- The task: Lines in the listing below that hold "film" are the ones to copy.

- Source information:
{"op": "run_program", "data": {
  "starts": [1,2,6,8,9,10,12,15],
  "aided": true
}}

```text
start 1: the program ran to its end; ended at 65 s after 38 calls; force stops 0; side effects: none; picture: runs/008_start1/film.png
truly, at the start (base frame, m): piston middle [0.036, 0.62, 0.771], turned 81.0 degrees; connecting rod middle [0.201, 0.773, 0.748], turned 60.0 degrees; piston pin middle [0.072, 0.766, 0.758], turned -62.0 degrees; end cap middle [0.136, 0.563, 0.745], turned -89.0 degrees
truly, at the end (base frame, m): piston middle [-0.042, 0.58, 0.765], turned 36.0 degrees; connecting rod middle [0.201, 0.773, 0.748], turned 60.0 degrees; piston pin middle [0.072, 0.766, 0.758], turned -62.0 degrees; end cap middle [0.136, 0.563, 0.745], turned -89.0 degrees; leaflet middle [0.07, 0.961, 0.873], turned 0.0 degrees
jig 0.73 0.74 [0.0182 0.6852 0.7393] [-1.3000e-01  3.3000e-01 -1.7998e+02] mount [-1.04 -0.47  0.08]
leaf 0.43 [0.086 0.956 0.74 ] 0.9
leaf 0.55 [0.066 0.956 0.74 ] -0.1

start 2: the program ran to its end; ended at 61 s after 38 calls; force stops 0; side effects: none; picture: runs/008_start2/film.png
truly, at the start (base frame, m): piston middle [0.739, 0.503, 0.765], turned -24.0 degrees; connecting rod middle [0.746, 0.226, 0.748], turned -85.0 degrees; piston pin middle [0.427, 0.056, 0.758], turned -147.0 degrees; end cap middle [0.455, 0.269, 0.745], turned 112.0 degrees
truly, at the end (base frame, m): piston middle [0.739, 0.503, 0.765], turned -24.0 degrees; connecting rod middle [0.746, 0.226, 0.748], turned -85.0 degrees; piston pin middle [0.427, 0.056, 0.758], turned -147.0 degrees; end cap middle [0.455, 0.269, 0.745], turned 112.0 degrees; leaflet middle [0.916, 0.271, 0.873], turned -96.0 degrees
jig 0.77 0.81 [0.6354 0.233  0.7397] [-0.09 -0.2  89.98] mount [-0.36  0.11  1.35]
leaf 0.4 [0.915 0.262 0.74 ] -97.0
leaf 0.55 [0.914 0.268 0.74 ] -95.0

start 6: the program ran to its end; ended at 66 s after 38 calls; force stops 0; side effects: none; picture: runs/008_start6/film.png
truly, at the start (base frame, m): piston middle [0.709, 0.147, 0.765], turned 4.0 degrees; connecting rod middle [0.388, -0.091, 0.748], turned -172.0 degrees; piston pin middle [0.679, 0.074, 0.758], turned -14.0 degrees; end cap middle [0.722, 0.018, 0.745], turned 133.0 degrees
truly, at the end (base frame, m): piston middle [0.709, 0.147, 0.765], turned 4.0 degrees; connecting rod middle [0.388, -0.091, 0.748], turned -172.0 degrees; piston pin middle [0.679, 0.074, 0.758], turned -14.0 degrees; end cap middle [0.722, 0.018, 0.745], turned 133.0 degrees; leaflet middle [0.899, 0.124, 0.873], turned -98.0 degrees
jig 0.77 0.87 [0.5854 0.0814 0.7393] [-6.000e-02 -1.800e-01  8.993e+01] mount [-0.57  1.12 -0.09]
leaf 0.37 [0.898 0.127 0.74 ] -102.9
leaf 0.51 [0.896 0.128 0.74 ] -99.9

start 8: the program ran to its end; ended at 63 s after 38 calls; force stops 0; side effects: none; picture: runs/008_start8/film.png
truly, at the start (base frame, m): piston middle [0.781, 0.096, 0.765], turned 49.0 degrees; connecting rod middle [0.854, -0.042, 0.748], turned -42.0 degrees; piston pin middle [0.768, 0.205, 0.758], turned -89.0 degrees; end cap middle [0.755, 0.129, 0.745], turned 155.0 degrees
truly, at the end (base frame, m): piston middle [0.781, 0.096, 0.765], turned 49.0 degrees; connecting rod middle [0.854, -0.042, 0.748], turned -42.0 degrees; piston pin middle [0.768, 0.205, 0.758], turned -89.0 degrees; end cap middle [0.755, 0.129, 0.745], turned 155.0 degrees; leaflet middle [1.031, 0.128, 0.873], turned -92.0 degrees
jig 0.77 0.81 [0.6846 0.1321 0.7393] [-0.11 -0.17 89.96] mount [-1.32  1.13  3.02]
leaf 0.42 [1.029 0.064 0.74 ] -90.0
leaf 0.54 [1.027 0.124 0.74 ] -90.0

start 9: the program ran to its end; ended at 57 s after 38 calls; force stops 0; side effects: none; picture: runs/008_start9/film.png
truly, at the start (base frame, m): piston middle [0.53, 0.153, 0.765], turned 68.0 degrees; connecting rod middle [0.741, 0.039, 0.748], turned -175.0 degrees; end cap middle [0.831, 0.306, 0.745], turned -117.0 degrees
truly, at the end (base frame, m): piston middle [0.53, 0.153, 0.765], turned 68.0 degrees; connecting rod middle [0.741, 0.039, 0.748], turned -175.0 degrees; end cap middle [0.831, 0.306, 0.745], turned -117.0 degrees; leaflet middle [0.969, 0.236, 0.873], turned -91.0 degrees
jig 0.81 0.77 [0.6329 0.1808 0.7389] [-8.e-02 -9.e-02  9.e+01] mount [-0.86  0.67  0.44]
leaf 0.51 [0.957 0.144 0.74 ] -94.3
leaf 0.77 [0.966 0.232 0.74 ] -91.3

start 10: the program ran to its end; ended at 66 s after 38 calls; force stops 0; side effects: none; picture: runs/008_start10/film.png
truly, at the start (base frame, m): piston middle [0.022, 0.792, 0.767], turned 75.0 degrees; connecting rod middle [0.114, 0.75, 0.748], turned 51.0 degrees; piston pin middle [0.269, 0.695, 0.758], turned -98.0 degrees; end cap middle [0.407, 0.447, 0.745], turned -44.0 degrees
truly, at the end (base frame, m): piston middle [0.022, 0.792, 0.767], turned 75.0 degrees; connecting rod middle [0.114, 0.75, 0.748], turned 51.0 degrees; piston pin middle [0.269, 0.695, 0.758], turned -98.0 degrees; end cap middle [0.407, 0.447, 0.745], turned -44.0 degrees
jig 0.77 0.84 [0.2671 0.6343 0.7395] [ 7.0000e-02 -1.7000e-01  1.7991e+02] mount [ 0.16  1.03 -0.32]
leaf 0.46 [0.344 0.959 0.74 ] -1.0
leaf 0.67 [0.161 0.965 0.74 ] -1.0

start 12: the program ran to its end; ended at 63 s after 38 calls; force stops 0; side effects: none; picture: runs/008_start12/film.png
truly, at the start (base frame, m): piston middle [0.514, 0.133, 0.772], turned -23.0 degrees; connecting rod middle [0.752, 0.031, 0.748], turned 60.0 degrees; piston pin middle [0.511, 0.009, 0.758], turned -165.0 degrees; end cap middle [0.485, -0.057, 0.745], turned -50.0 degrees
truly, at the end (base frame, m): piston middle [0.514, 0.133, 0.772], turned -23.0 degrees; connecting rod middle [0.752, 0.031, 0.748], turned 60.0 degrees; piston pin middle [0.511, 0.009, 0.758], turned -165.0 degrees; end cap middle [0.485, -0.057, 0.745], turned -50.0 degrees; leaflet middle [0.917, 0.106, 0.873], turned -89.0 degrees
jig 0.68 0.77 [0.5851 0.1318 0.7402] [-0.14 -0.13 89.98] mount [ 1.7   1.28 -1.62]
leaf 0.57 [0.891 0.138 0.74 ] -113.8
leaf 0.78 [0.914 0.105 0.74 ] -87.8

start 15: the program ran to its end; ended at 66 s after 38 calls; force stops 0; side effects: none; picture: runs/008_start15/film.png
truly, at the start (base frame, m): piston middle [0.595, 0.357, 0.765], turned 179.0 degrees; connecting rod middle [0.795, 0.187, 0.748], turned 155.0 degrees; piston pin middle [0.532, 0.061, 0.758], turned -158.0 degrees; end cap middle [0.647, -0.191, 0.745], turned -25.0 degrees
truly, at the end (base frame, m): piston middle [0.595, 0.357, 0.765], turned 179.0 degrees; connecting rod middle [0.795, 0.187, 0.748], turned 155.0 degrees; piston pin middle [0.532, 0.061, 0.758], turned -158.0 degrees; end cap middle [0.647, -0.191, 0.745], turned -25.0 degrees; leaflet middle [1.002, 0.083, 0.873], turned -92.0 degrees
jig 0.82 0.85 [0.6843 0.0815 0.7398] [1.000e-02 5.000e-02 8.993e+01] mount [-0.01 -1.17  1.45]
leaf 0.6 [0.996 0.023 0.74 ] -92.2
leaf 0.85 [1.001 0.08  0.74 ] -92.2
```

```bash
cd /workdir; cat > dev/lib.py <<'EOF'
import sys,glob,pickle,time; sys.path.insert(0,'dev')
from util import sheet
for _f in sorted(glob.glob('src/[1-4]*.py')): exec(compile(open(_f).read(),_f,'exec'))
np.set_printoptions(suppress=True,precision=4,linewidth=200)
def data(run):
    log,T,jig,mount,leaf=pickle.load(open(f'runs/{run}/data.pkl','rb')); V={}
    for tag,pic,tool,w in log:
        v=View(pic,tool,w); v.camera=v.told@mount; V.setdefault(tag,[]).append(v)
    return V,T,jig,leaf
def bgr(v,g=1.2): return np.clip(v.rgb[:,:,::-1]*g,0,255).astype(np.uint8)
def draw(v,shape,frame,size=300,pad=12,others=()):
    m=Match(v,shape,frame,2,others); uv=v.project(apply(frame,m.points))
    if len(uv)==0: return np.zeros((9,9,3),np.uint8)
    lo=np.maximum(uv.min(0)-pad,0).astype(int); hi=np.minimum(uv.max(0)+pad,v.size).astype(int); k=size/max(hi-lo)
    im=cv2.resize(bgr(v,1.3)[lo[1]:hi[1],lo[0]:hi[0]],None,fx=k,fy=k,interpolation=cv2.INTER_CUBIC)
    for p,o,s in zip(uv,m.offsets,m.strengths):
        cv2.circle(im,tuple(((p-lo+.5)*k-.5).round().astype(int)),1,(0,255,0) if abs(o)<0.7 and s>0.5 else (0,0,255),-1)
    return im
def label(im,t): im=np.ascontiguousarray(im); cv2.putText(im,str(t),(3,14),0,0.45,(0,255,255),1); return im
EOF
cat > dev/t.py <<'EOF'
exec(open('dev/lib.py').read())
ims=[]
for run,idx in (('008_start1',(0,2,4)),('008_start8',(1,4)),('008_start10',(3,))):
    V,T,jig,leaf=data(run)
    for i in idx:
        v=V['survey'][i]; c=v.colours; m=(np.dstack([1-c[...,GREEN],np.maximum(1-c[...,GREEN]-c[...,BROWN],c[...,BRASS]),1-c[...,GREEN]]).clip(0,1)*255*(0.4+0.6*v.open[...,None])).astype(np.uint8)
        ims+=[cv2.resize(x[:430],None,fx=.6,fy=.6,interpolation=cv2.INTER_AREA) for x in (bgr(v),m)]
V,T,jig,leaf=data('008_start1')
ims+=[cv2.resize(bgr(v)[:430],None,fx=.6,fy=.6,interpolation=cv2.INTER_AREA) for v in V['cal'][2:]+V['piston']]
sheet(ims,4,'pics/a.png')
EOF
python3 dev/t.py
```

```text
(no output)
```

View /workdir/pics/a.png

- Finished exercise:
start 1: the program ran to its end; ended at 65 s after 38 calls; force stops 0; side effects: none; picture: runs/008_start1/film.png
start 2: the program ran to its end; ended at 61 s after 38 calls; force stops 0; side effects: none; picture: runs/008_start2/film.png
start 6: the program ran to its end; ended at 66 s after 38 calls; force stops 0; side effects: none; picture: runs/008_start6/film.png
start 8: the program ran to its end; ended at 63 s after 38 calls; force stops 0; side effects: none; picture: runs/008_start8/film.png
start 9: the program ran to its end; ended at 57 s after 38 calls; force stops 0; side effects: none; picture: runs/008_start9/film.png
start 10: the program ran to its end; ended at 66 s after 38 calls; force stops 0; side effects: none; picture: runs/008_start10/film.png
start 12: the program ran to its end; ended at 63 s after 38 calls; force stops 0; side effects: none; picture: runs/008_start12/film.png
start 15: the program ran to its end; ended at 66 s after 38 calls; force stops 0; side effects: none; picture: runs/008_start15/film.png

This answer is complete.